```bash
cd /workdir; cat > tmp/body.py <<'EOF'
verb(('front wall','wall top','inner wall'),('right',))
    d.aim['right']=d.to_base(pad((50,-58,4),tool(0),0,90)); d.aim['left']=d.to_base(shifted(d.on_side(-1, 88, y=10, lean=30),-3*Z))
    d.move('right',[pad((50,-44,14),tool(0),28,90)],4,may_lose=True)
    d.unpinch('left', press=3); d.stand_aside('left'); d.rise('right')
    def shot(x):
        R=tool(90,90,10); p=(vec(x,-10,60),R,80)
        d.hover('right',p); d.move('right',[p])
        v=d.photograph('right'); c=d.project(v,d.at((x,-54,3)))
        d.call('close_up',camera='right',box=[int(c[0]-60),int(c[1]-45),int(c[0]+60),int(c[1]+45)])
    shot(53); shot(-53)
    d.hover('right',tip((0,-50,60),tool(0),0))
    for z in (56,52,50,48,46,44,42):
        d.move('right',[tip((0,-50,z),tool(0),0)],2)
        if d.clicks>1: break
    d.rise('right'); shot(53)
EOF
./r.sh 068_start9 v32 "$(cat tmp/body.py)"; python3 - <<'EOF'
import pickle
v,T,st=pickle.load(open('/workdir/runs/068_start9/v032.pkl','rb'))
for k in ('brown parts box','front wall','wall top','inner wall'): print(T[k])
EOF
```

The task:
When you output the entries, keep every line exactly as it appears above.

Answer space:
```bash
cd /workdir; cat > tmp/body.py <<'EOF'
verb(('front wall','wall top','inner wall'),('right',))
    d.aim['right']=d.to_base(pad((50,-58,4),tool(0),0,90)); d.aim['left']=d.to_base(shifted(d.on_side(-1, 88, y=10, lean=30),-3*Z))
    d.move('right',[pad((50,-44,14),tool(0),28,90)],4,may_lose=True)
    d.unpinch('left', press=3); d.stand_aside('left'); d.rise('right')
    def shot(x):
        R=tool(90,90,10); p=(vec(x,-10,60),R,80)
        d.hover('right',p); d.move('right',[p])
        v=d.photograph('right'); c=d.project(v,d.at((x,-54,3)))
        d.call('close_up',camera='right',box=[int(c[0]-60),int(c[1]-45),int(c[0]+60),int(c[1]+45)])
    shot(53); shot(-53)
    d.hover('right',tip((0,-50,60),tool(0),0))
    for z in (56,52,50,48,46,44,42):
        d.move('right',[tip((0,-50,z),tool(0),0)],2)
        if d.clicks>1: break
    d.rise('right'); shot(53)
EOF
./r.sh 068_start9 v32 "$(cat tmp/body.py)"; python3 - <<'EOF'
import pickle
v,T,st=pickle.load(open('/workdir/runs/068_start9/v032.pkl','rb'))
for k in ('brown parts box','front wall','wall top','inner wall'): print(T[k])
EOF
```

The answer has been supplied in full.